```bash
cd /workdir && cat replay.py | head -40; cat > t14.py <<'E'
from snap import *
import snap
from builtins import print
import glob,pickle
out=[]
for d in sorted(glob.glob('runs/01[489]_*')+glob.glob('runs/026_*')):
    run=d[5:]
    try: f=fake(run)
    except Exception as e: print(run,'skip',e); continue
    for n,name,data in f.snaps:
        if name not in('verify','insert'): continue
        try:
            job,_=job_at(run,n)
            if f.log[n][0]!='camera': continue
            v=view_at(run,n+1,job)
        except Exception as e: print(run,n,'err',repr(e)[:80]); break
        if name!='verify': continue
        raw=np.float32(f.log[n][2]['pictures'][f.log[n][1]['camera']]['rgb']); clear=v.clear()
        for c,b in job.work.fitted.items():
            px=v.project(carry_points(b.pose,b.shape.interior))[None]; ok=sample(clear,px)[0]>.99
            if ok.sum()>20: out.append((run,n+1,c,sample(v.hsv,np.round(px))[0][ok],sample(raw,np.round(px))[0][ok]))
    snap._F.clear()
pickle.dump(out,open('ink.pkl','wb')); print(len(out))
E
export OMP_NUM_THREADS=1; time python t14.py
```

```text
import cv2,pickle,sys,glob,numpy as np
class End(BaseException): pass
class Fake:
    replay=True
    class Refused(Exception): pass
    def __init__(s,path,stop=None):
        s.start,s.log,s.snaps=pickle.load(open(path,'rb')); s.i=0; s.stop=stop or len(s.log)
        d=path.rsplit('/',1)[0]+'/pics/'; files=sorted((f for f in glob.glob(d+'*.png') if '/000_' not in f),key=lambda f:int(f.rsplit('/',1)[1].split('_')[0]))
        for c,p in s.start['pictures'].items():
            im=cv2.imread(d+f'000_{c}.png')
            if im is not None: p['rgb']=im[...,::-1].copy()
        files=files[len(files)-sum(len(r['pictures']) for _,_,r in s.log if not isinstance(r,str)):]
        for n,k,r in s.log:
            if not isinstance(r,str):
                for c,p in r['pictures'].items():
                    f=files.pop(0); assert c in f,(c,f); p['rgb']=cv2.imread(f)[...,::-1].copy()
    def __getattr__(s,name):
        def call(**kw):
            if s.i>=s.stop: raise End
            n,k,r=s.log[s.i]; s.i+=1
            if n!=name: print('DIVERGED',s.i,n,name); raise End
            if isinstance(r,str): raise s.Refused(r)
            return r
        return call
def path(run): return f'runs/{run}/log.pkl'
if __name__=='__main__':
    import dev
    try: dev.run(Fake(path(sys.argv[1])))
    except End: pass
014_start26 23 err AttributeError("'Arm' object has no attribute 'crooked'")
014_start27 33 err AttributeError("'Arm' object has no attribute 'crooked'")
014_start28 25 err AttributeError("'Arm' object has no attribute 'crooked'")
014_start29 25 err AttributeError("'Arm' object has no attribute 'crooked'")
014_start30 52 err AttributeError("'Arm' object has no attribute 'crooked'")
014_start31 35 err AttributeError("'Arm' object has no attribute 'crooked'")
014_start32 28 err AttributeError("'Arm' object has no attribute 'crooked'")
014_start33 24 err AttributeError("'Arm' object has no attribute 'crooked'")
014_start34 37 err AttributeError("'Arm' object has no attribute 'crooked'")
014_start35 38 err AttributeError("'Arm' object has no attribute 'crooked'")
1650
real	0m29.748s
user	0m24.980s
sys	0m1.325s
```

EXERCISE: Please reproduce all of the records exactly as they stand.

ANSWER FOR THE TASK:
```bash
cd /workdir && cat replay.py | head -40; cat > t14.py <<'E'
from snap import *
import snap
from builtins import print
import glob,pickle
out=[]
for d in sorted(glob.glob('runs/01[489]_*')+glob.glob('runs/026_*')):
    run=d[5:]
    try: f=fake(run)
    except Exception as e: print(run,'skip',e); continue
    for n,name,data in f.snaps:
        if name not in('verify','insert'): continue
        try:
            job,_=job_at(run,n)
            if f.log[n][0]!='camera': continue
            v=view_at(run,n+1,job)
        except Exception as e: print(run,n,'err',repr(e)[:80]); break
        if name!='verify': continue
        raw=np.float32(f.log[n][2]['pictures'][f.log[n][1]['camera']]['rgb']); clear=v.clear()
        for c,b in job.work.fitted.items():
            px=v.project(carry_points(b.pose,b.shape.interior))[None]; ok=sample(clear,px)[0]>.99
            if ok.sum()>20: out.append((run,n+1,c,sample(v.hsv,np.round(px))[0][ok],sample(raw,np.round(px))[0][ok]))
    snap._F.clear()
pickle.dump(out,open('ink.pkl','wb')); print(len(out))
E
export OMP_NUM_THREADS=1; time python t14.py
```

```text
import cv2,pickle,sys,glob,numpy as np
class End(BaseException): pass
class Fake:
    replay=True
    class Refused(Exception): pass
    def __init__(s,path,stop=None):
        s.start,s.log,s.snaps=pickle.load(open(path,'rb')); s.i=0; s.stop=stop or len(s.log)
        d=path.rsplit('/',1)[0]+'/pics/'; files=sorted((f for f in glob.glob(d+'*.png') if '/000_' not in f),key=lambda f:int(f.rsplit('/',1)[1].split('_')[0]))
        for c,p in s.start['pictures'].items():
            im=cv2.imread(d+f'000_{c}.png')
            if im is not None: p['rgb']=im[...,::-1].copy()
        files=files[len(files)-sum(len(r['pictures']) for _,_,r in s.log if not isinstance(r,str)):]
        for n,k,r in s.log:
            if not isinstance(r,str):
                for c,p in r['pictures'].items():
                    f=files.pop(0); assert c in f,(c,f); p['rgb']=cv2.imread(f)[...,::-1].copy()
    def __getattr__(s,name):
        def call(**kw):
            if s.i>=s.stop: raise End
            n,k,r=s.log[s.i]; s.i+=1
            if n!=name: print('DIVERGED',s.i,n,name); raise End
            if isinstance(r,str): raise s.Refused(r)
            return r
        return call
def path(run): return f'runs/{run}/log.pkl'
if __name__=='__main__':
    import dev
    try: dev.run(Fake(path(sys.argv[1])))
    except End: pass
014_start26 23 err AttributeError("'Arm' object has no attribute 'crooked'")
014_start27 33 err AttributeError("'Arm' object has no attribute 'crooked'")
014_start28 25 err AttributeError("'Arm' object has no attribute 'crooked'")
014_start29 25 err AttributeError("'Arm' object has no attribute 'crooked'")
014_start30 52 err AttributeError("'Arm' object has no attribute 'crooked'")
014_start31 35 err AttributeError("'Arm' object has no attribute 'crooked'")
014_start32 28 err AttributeError("'Arm' object has no attribute 'crooked'")
014_start33 24 err AttributeError("'Arm' object has no attribute 'crooked'")
014_start34 37 err AttributeError("'Arm' object has no attribute 'crooked'")
014_start35 38 err AttributeError("'Arm' object has no attribute 'crooked'")
1650
real	0m29.748s
user	0m24.980s
sys	0m1.325s
```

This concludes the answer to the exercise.